Despite this focus on simplicity, the framework is provider-agnostic. It ships with a unified interface that works across OpenAI, Anthropic, Google Gemini, Mistral, and local models via Ollama. This allows researchers to write an agent once and swap the underlying “brain” with a single line of code—crucial for comparing model performance or managing grant money by switching to cheaper models for draft runs.
Orchestral introduces a concept the founders call “LLM-UX”—user experience designed from the perspective of the model itself.
The framework simplifies tool creation by automatically generating JSON schemas from standard Python type hints. Instead of writing verbose descriptions in a separate format, developers can simply annotate their Python functions. Orchestral handles the translation, ensuring that the data types passed between the LLM and the code remain safe and consistent.
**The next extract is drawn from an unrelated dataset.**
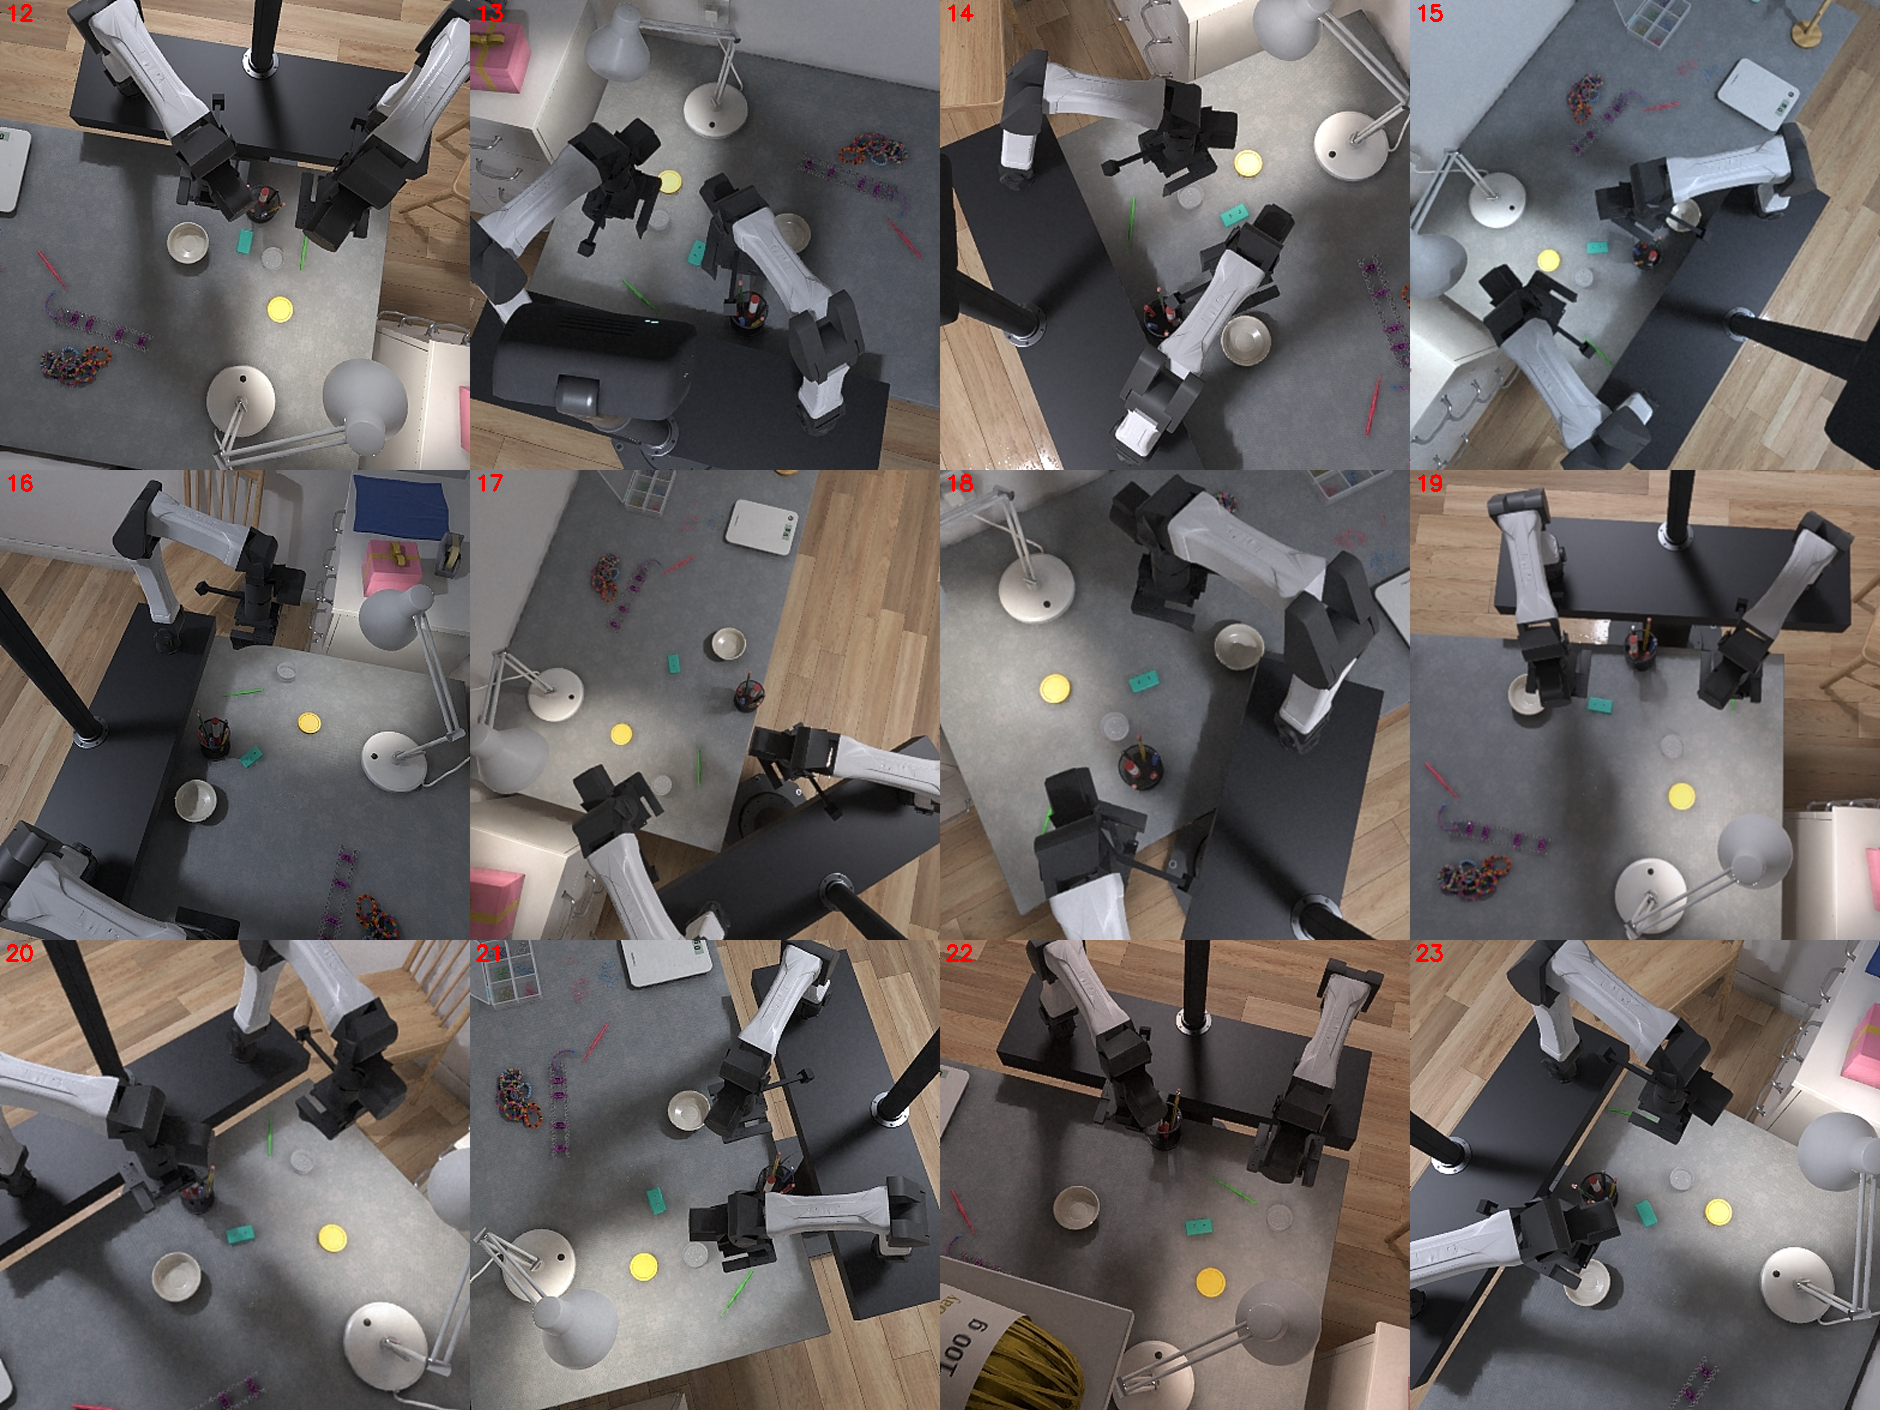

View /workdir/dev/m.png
This philosophy extends to the built-in tooling. The framework includes a persistent terminal tool that maintains its state (like working directories and environment variables) between calls. This mimics how human researchers interact with command lines, reducing the cognitive load on the model and preventing the common failure mode where an agent “forgets” it changed directories three steps ago.
Orchestral’s origins in high-energy physics and exoplanet research are evident in its feature set. The framework includes native support for LaTeX export, allowing researchers to drop formatted logs of agent reasoning directly into academic papers.
It also tackles the practical reality of running LLMs: cost. The framework includes an automated cost-tracking module that aggregates token usage across different providers, allowing labs to monitor burn rates in real-time.
Perhaps most importantly for safety-conscious fields, Orchestral implements “read-before-edit” guardrails. If an agent attempts to overwrite a file it hasn’t read in the current session, the system blocks the action and prompts the model to read the file first. This prevents the “blind overwrite” errors that terrify anyone using autonomous coding agents.
While Orchestral is easy to install via pip install orchestral-ai, potential users should look closely at the license. Unlike the MIT or Apache licenses common in the Python ecosystem, Orchestral is released under a Proprietary license.
The documentation explicitly states that “unauthorized copying, distribution, modification, or use… is strictly prohibited without prior written permission”. This “source-available” model allows researchers to view and use the code, but restricts them from forking it or building commercial competitors without an agreement. This suggests a business model focused on enterprise licensing or dual-licensing strategies down the road.
Furthermore, early adopters will need to be on the bleeding edge of Python environments: the framework requires Python 3.13 or higher, explicitly dropping support for the widely used Python 3.12 due to compatibility issues.
“Civilization advances by extending the number of important operations which we can perform without thinking about them,” the founders write, quoting mathematician Alfred North Whitehead.
Orchestral attempts to operationalize this for the AI era. By abstracting away the “plumbing” of API connections and schema validation, it aims to let scientists focus on the logic of their agents rather than the quirks of the infrastructure. Whether the academic and developer communities will embrace a proprietary tool in an ecosystem dominated by open source remains to be seen, but for those drowning in async tracebacks and broken tool calls, Orchestral offers a tempting promise of sanity.